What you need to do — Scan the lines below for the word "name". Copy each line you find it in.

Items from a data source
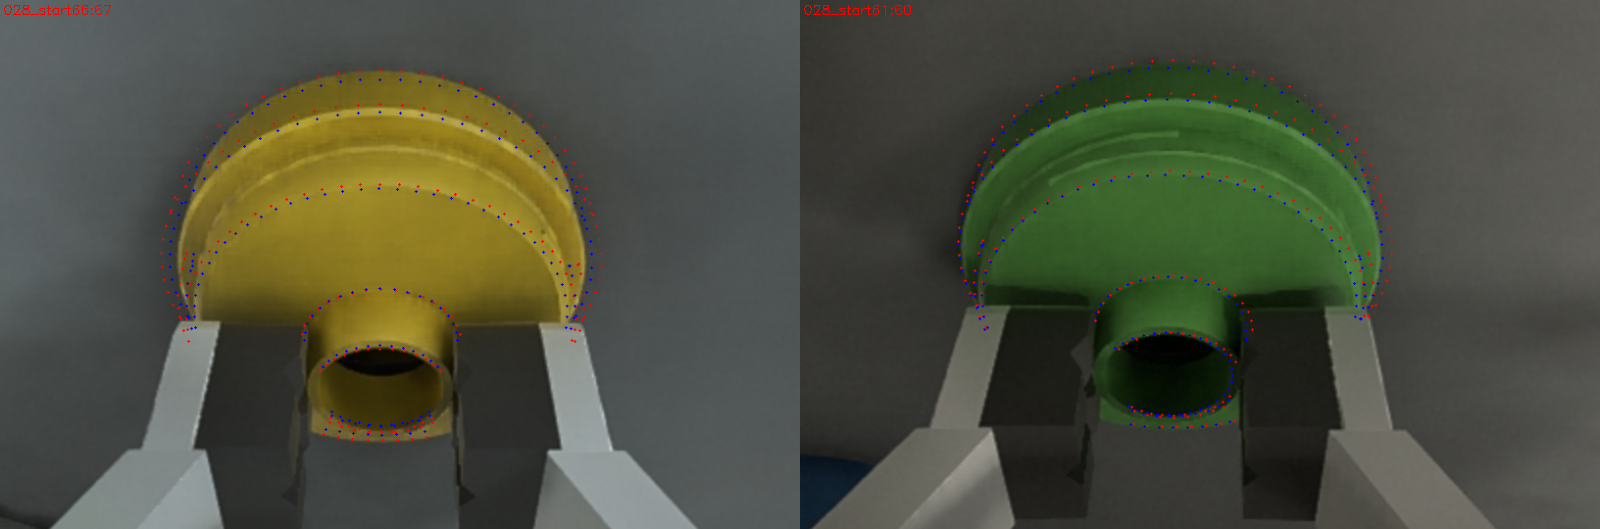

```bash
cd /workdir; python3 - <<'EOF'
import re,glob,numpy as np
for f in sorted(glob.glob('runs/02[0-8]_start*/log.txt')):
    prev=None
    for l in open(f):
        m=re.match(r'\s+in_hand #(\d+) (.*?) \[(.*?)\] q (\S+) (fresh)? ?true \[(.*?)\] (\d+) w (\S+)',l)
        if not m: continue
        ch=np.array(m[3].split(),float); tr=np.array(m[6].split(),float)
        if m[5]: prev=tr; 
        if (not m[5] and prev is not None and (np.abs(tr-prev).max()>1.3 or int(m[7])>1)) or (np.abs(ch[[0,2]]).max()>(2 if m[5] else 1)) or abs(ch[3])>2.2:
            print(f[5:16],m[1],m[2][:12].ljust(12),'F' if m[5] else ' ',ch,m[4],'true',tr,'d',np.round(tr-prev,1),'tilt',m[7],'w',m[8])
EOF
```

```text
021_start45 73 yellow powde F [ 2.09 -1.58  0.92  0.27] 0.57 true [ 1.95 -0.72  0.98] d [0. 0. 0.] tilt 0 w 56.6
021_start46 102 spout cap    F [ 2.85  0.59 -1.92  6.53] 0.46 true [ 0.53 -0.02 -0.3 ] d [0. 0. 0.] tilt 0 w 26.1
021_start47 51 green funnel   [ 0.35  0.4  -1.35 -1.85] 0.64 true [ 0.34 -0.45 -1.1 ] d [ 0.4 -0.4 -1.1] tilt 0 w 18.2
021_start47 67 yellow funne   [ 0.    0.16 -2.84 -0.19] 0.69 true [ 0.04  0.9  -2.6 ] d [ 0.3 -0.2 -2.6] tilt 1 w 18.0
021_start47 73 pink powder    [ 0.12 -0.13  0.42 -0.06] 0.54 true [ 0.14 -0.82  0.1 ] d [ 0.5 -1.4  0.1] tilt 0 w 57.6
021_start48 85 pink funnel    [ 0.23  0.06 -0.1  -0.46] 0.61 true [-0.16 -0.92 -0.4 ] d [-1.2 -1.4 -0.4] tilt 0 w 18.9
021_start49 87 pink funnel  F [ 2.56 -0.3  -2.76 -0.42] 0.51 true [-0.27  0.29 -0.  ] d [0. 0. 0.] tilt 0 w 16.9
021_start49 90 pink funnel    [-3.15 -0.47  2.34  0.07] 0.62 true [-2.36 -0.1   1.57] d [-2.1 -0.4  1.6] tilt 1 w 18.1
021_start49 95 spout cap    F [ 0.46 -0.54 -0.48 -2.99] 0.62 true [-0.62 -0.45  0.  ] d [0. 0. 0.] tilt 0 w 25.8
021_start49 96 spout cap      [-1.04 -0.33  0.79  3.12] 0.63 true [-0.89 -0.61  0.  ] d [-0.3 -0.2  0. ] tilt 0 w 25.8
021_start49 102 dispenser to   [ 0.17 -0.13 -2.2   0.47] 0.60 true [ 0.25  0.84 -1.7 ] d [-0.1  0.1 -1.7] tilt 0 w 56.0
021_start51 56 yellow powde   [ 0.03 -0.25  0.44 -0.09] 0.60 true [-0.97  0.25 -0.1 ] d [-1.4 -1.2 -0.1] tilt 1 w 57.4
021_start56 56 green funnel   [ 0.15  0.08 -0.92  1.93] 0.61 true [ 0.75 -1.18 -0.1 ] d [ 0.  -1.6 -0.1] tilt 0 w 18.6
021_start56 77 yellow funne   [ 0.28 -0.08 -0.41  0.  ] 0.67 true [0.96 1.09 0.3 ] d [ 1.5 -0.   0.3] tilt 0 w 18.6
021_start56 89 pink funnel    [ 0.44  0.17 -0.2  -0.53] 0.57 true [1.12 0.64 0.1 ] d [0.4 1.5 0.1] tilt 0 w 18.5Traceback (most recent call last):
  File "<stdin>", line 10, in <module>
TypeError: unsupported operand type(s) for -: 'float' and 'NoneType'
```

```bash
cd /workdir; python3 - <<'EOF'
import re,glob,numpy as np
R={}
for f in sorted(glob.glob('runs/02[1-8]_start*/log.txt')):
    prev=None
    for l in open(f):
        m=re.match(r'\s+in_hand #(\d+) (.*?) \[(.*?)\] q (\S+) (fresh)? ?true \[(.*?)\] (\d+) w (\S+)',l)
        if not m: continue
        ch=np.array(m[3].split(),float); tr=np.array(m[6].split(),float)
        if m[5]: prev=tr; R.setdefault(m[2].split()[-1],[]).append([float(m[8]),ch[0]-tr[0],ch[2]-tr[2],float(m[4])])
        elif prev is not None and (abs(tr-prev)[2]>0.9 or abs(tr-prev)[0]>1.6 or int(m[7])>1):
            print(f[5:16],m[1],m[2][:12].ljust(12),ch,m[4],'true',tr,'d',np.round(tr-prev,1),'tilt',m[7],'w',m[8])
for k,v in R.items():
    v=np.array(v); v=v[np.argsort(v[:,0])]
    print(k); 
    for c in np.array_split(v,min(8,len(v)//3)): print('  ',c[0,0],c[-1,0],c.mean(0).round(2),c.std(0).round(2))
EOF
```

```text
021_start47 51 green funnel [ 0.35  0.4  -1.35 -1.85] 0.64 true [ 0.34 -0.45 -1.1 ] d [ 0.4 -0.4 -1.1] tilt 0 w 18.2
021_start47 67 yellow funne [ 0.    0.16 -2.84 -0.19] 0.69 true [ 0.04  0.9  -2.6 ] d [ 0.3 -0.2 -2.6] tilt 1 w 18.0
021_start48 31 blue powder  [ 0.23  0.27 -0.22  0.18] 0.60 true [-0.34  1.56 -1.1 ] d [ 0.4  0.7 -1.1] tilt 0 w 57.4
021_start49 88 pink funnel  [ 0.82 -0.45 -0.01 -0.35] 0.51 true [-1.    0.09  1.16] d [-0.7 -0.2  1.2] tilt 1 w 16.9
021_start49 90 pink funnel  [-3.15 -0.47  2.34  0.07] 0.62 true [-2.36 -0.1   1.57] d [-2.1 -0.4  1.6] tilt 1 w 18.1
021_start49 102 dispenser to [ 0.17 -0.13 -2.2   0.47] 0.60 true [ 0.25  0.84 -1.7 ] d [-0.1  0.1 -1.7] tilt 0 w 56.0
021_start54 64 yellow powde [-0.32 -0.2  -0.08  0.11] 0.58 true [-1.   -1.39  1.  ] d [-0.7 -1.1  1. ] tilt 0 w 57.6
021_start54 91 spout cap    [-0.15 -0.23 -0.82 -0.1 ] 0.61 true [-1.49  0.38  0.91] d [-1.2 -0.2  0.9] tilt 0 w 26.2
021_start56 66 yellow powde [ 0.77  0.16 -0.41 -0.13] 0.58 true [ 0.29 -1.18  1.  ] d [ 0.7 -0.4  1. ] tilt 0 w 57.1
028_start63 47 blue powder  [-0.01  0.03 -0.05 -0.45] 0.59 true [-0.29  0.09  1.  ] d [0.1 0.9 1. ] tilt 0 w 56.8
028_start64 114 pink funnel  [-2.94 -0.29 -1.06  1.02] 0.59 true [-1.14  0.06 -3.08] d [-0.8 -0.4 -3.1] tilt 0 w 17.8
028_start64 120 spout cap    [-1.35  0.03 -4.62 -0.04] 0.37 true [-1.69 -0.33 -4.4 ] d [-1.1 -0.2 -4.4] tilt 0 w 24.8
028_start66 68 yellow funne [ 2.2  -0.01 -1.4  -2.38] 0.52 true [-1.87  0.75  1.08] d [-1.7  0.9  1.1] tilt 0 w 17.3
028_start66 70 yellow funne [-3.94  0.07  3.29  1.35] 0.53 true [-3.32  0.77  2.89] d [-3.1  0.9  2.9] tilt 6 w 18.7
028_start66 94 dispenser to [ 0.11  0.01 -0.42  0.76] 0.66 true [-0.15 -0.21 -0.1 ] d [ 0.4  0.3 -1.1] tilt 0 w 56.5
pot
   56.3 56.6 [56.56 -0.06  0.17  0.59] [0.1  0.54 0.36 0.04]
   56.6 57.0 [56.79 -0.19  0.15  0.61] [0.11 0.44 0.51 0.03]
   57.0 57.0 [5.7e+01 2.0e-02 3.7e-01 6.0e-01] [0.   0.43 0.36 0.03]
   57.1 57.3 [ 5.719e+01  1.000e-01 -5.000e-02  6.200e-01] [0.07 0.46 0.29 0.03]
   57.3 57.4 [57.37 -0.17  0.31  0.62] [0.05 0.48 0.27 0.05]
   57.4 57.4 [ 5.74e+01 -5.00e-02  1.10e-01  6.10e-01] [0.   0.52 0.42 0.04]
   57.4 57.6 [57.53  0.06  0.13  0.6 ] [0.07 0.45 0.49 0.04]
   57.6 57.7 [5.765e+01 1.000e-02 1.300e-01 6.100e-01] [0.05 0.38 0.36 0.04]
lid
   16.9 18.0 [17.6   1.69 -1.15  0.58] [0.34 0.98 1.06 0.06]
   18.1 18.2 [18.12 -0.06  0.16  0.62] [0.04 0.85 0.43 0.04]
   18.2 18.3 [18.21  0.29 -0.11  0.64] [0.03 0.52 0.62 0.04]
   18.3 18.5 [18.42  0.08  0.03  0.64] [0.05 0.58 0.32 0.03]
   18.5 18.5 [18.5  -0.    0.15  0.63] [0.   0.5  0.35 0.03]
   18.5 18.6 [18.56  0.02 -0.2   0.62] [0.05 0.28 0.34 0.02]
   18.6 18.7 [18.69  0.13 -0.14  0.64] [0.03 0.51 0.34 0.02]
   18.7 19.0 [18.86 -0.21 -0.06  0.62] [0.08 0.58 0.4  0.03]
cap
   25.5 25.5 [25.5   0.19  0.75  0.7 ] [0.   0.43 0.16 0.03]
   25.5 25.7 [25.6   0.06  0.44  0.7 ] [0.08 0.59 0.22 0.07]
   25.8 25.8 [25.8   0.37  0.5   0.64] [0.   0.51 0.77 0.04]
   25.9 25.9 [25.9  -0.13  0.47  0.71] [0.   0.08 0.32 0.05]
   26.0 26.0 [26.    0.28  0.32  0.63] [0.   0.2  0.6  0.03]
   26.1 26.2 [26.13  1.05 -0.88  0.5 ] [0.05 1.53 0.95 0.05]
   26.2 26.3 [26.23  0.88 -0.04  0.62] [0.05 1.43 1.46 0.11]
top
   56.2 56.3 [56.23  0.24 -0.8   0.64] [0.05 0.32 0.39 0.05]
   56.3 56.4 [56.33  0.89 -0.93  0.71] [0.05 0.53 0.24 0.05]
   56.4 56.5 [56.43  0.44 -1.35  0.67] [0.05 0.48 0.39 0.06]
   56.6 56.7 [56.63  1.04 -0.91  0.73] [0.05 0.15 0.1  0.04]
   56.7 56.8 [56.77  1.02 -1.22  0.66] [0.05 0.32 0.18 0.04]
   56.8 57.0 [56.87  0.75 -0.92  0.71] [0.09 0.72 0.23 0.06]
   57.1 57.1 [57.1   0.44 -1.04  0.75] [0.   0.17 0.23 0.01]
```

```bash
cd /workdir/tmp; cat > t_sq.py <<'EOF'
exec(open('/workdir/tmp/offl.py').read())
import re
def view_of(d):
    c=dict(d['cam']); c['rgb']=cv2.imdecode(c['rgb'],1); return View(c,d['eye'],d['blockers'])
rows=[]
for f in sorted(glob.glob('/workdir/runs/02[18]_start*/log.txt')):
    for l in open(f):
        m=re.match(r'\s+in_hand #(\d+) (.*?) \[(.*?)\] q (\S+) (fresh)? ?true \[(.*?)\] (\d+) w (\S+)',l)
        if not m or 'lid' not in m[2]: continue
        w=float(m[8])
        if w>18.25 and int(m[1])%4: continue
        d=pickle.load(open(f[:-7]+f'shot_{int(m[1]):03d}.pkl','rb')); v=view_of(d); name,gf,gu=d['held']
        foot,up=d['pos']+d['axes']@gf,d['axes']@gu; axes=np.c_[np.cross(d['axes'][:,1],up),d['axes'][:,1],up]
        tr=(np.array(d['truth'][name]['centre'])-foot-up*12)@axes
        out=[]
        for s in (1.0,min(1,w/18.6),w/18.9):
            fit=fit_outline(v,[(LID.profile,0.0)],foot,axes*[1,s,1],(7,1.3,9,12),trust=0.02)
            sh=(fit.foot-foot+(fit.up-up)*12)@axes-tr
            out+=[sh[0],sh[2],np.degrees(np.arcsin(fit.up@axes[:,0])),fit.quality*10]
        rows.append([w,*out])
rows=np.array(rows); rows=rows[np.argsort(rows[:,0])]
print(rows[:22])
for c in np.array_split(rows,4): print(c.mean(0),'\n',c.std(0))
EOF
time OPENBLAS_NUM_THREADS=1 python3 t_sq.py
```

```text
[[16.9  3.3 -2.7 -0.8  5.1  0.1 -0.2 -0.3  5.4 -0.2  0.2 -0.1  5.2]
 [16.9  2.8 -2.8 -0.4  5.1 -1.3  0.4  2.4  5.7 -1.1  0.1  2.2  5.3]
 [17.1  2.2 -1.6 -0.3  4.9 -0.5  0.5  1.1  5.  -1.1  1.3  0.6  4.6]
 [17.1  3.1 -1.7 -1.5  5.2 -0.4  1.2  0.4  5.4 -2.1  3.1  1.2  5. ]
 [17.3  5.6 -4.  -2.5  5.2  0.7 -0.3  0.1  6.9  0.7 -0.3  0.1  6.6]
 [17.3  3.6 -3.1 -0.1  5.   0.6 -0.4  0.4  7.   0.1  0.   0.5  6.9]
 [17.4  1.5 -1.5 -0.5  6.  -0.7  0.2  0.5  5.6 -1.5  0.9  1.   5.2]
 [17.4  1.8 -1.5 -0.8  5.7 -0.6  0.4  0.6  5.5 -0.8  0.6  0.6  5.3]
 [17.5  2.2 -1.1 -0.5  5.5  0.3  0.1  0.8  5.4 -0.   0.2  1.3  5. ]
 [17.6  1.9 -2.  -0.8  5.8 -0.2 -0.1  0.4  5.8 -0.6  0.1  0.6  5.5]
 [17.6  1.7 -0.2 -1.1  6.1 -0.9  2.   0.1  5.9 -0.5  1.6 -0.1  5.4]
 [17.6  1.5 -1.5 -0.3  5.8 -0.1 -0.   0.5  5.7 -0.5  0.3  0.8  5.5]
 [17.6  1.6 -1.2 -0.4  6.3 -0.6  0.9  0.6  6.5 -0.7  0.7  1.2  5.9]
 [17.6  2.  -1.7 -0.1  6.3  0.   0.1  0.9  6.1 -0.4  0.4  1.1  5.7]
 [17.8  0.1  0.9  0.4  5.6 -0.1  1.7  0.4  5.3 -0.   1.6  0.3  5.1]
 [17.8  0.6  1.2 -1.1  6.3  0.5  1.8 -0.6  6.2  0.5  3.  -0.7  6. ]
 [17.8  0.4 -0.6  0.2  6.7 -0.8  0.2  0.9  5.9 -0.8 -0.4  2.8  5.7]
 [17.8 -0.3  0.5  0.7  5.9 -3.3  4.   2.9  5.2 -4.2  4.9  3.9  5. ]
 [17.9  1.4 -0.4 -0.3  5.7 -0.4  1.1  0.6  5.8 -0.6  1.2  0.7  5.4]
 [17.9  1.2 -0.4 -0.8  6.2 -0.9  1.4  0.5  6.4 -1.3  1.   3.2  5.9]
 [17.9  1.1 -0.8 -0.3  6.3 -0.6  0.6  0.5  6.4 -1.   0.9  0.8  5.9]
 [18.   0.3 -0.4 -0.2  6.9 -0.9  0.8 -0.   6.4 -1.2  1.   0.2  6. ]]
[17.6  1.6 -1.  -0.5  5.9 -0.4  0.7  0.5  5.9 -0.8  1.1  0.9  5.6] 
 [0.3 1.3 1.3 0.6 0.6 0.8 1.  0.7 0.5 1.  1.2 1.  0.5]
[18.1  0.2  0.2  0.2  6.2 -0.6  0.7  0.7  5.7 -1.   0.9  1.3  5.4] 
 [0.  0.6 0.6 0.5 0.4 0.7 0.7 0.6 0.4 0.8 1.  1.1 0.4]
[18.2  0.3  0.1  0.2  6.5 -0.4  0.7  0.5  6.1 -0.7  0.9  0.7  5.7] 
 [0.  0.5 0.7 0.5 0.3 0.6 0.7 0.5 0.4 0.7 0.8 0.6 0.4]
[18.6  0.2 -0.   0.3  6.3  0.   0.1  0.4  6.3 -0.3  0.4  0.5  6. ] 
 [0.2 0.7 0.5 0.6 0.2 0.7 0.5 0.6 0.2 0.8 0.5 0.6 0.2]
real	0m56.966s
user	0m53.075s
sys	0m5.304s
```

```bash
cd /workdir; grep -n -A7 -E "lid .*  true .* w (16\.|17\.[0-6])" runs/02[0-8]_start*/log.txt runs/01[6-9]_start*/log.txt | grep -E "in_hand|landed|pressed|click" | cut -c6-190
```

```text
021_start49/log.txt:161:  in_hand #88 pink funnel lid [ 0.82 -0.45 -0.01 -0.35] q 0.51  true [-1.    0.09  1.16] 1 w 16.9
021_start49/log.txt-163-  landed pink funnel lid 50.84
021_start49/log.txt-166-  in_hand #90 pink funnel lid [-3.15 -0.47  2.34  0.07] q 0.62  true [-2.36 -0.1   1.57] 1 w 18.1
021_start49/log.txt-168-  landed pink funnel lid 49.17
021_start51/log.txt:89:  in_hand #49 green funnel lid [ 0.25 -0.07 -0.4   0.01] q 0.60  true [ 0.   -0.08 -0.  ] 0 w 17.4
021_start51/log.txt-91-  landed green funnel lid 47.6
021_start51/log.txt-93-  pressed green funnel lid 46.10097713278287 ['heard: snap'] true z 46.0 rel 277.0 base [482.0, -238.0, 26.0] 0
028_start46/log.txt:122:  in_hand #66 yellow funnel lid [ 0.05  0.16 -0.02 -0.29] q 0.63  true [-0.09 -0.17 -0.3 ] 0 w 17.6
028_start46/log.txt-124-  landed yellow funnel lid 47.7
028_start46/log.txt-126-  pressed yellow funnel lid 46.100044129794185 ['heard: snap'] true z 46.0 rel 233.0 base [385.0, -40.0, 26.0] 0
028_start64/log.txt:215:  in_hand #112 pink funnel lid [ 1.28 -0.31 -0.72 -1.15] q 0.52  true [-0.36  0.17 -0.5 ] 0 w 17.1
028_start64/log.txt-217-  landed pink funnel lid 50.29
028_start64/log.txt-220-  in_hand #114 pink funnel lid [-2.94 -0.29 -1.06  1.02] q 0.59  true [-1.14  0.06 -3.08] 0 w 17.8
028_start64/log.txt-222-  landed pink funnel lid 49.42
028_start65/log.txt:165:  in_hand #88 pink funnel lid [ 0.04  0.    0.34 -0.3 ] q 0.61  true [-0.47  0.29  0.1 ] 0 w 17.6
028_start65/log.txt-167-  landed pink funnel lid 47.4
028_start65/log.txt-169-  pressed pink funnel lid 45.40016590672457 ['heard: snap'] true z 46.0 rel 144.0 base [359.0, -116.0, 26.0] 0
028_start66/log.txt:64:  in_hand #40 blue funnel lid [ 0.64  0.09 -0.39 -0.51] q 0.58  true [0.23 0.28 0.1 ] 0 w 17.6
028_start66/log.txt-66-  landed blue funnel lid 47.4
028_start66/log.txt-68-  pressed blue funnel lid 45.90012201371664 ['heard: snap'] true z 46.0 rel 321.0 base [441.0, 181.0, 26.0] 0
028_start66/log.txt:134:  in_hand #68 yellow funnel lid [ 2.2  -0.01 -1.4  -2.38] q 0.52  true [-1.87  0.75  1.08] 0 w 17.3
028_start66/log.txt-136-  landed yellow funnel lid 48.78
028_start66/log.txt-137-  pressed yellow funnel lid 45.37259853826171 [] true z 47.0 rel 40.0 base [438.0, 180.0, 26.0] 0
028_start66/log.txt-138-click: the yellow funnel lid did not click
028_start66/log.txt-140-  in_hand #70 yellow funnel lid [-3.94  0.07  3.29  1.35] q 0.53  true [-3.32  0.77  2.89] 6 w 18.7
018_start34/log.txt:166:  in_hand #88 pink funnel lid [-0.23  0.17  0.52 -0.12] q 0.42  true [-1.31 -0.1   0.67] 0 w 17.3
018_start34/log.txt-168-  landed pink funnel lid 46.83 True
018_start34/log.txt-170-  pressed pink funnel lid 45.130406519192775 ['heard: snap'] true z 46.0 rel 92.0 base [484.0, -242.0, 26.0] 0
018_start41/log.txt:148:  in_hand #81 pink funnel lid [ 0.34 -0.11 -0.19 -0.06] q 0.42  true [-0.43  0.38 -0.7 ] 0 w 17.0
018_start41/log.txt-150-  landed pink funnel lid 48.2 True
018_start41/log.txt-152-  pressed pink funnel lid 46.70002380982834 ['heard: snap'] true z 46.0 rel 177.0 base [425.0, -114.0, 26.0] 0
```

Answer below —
        d=pickle.load(open(f[:-7]+f'shot_{int(m[1]):03d}.pkl','rb')); v=view_of(d); name,gf,gu=d['held']
        tr=(np.array(d['truth'][name]['centre'])-foot-up*12)@axes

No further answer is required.